- Born: 1 September 1889 Taberwiese, East Prussia, German Empire (now Taborzec, Poland)
- Died: 1965 (aged 76)
- Education: Ludwig-Maximilians-Universität München (M.D.)
- Spouse: Konrad Hurler
- Scientific career
- Fields: Pediatrics
- Workplaces: Hauner Children's Hospital

= Gertrud Hurler =

German pediatrician

Gertrud Hurler, née Zach (1 September 1889 – 1965), was a German pediatrician who wrote up a disease that came to be known as Hurler syndrome and a lesser version which is known as Hurler–Scheie syndrome.

==Life==
Gertrud Hurler was born in Taberwiese, East Prussia, German Empire (now Taborzec, Poland) on 1 September 1889. She was educated in Königsberg, East Prussia (now Kaliningrad, Russia), before getting her M.D. degree at the Ludwig-Maximilians-Universität München. She married Konrad Hurler, a veterinary surgeon, in 1914, and they had a daughter and a son together. Her example inspired her husband to get his own medical certificate. During her post-graduate training in pediatrics at Hauner Children's Hospital, she observed two infants that displayed symptoms of corneal clouding, dwarfing skeletal dysplasia, spinal misalignment, and mental retardation.

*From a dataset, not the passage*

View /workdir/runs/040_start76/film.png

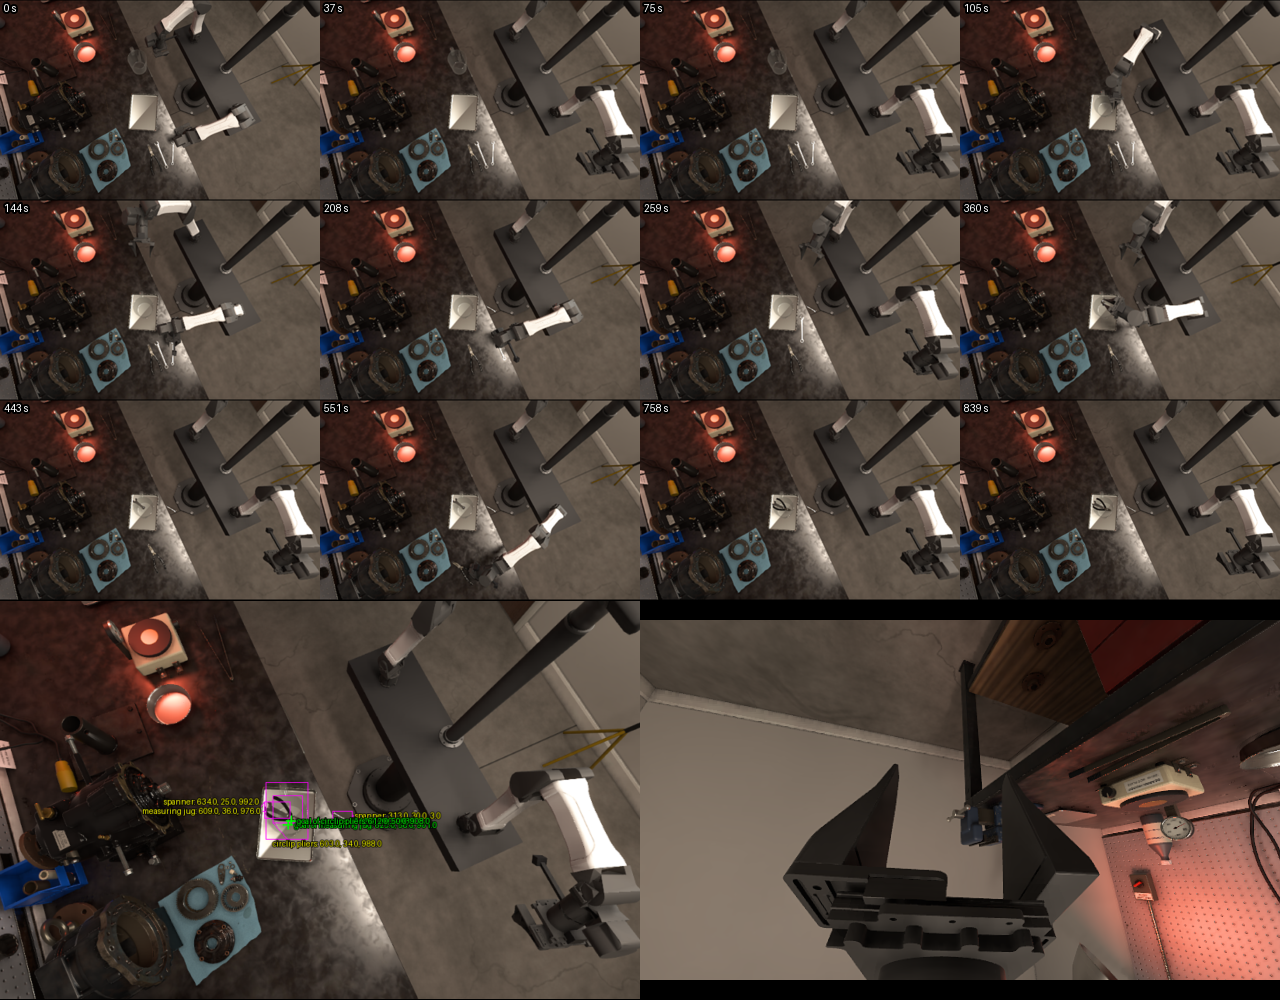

Previously known as gargoylism or lipochondrodystrophy, the disease was named after her, despite the initial report being given by her chief, Professor von Pfaundler, to the Munich Pediatric Society. Hurler wrote up the case in Über einen Typ multipler Abartungen, vorwiegend am Skelettsystem that was published in the Zournal Kinderheilk in 1919. That same year she started a private practice as a pediatrician in Neuhausen that lasted until her death in 1965.